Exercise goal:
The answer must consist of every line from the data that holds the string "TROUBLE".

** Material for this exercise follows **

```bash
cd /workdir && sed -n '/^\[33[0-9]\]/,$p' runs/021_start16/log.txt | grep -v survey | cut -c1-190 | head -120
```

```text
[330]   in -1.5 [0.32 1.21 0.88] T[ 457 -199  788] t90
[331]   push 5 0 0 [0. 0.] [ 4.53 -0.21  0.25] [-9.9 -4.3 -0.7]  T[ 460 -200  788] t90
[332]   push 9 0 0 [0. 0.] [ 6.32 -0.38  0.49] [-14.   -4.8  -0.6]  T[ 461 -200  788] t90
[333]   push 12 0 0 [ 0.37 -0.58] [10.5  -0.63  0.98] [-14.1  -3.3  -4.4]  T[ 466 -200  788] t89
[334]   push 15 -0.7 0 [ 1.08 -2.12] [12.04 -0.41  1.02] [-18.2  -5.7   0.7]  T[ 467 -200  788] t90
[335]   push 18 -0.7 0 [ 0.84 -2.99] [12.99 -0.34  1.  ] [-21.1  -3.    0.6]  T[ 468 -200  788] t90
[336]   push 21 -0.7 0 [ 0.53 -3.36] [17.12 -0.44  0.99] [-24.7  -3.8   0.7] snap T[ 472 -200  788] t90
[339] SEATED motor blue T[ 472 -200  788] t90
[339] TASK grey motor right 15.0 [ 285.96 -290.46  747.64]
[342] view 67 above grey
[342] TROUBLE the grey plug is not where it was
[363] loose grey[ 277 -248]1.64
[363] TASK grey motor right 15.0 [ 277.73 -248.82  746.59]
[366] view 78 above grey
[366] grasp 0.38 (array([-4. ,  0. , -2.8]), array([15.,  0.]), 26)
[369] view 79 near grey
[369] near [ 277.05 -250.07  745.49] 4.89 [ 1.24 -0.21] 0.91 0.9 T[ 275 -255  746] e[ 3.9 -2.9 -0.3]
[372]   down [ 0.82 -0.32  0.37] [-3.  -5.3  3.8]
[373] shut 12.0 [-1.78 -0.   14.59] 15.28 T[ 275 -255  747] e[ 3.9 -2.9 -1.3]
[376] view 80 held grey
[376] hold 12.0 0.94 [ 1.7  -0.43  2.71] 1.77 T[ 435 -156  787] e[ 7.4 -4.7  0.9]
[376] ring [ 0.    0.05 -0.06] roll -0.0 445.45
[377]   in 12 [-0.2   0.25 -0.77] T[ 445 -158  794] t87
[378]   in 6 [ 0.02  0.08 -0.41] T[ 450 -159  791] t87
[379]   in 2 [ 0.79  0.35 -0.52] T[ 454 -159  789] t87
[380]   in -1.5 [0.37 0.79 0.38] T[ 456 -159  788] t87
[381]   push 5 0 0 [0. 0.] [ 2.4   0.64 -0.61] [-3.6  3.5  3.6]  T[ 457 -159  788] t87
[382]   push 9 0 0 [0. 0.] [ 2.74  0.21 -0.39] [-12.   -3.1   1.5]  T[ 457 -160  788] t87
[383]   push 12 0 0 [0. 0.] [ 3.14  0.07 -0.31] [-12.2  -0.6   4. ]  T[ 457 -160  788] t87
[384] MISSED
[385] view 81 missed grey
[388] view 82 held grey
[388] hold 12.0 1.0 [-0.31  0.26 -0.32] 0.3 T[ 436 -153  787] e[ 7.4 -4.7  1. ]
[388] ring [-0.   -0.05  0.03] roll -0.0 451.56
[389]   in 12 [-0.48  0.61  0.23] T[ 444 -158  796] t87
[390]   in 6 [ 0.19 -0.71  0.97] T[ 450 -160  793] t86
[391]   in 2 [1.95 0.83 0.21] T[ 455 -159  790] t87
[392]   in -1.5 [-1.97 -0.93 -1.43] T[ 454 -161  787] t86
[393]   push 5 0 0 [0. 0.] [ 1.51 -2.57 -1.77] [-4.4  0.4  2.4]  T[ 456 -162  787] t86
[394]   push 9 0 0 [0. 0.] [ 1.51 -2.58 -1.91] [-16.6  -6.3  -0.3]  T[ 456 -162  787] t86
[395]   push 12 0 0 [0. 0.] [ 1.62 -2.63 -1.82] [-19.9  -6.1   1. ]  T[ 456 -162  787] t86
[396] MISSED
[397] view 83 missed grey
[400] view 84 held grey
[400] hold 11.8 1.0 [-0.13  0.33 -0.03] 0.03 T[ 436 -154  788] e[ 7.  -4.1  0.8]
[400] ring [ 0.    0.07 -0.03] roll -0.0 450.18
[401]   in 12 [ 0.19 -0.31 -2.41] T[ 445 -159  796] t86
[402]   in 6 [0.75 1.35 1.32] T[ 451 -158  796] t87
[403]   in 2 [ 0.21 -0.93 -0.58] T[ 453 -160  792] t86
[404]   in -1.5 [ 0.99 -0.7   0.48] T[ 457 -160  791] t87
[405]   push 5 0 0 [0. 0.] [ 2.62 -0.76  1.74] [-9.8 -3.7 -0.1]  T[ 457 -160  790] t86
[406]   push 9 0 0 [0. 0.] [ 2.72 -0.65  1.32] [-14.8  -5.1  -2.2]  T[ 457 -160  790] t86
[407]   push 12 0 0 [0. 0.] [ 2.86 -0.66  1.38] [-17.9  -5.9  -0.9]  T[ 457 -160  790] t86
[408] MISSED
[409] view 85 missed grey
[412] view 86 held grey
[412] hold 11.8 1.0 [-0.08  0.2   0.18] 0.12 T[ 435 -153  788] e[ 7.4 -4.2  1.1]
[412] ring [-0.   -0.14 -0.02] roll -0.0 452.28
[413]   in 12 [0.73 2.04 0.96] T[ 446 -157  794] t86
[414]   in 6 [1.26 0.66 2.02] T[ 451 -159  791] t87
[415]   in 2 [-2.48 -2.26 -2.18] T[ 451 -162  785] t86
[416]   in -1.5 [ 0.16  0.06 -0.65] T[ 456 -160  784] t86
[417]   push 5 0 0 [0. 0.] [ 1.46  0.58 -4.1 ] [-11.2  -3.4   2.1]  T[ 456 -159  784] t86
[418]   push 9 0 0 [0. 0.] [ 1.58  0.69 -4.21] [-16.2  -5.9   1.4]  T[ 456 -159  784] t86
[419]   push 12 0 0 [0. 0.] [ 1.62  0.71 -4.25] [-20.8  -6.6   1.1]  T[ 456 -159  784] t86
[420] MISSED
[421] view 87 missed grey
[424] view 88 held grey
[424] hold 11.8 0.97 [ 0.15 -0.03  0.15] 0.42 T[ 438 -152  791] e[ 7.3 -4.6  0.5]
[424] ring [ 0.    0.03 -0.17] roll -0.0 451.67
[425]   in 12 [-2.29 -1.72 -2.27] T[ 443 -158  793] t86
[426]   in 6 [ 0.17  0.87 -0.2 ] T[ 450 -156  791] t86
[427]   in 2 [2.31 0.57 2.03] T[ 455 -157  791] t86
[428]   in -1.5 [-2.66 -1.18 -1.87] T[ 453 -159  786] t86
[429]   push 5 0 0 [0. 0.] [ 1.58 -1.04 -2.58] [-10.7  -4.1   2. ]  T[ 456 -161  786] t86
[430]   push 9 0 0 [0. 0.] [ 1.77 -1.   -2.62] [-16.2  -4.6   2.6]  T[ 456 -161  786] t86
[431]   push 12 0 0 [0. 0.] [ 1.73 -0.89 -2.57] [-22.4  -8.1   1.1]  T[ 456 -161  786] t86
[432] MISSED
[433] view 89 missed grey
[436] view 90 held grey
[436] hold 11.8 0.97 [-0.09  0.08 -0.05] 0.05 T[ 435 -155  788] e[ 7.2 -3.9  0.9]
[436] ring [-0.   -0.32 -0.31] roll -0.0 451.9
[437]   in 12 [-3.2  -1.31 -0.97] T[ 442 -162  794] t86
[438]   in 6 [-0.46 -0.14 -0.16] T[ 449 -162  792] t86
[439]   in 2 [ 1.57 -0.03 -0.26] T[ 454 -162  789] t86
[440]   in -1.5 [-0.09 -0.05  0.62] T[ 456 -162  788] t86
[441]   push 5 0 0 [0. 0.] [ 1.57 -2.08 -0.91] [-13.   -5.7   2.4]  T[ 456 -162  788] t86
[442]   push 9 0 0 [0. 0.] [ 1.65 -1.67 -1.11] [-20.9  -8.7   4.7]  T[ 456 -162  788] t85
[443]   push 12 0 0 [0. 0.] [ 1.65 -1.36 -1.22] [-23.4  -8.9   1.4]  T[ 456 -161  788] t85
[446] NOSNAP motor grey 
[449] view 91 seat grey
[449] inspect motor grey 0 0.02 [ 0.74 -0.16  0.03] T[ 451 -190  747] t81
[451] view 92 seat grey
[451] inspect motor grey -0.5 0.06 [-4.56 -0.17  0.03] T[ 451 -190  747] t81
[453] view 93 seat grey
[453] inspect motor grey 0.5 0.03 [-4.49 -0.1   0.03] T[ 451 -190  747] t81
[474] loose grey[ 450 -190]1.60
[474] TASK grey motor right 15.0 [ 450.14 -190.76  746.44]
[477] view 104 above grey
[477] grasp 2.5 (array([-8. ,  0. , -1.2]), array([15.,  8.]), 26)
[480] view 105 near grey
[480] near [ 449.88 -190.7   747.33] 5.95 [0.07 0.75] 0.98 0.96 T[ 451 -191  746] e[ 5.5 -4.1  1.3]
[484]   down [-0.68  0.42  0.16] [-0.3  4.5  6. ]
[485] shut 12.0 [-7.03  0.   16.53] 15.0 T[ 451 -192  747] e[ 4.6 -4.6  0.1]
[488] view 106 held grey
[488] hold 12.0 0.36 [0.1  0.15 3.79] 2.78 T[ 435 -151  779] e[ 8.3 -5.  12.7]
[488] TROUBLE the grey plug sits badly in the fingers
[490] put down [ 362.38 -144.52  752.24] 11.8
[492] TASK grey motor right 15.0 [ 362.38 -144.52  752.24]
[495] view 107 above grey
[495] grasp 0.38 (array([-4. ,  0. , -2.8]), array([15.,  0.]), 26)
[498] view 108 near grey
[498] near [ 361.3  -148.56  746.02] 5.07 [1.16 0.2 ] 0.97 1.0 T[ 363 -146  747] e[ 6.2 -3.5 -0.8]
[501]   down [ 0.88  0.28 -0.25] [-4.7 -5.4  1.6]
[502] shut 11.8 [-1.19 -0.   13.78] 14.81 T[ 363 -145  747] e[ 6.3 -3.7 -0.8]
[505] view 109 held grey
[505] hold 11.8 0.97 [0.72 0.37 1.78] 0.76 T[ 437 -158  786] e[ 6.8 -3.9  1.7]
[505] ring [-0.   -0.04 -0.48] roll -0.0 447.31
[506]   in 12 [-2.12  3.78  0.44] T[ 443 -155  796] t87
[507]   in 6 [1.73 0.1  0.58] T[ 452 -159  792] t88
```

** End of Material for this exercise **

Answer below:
[342] TROUBLE the grey plug is not where it was
[488] TROUBLE the grey plug sits badly in the fingers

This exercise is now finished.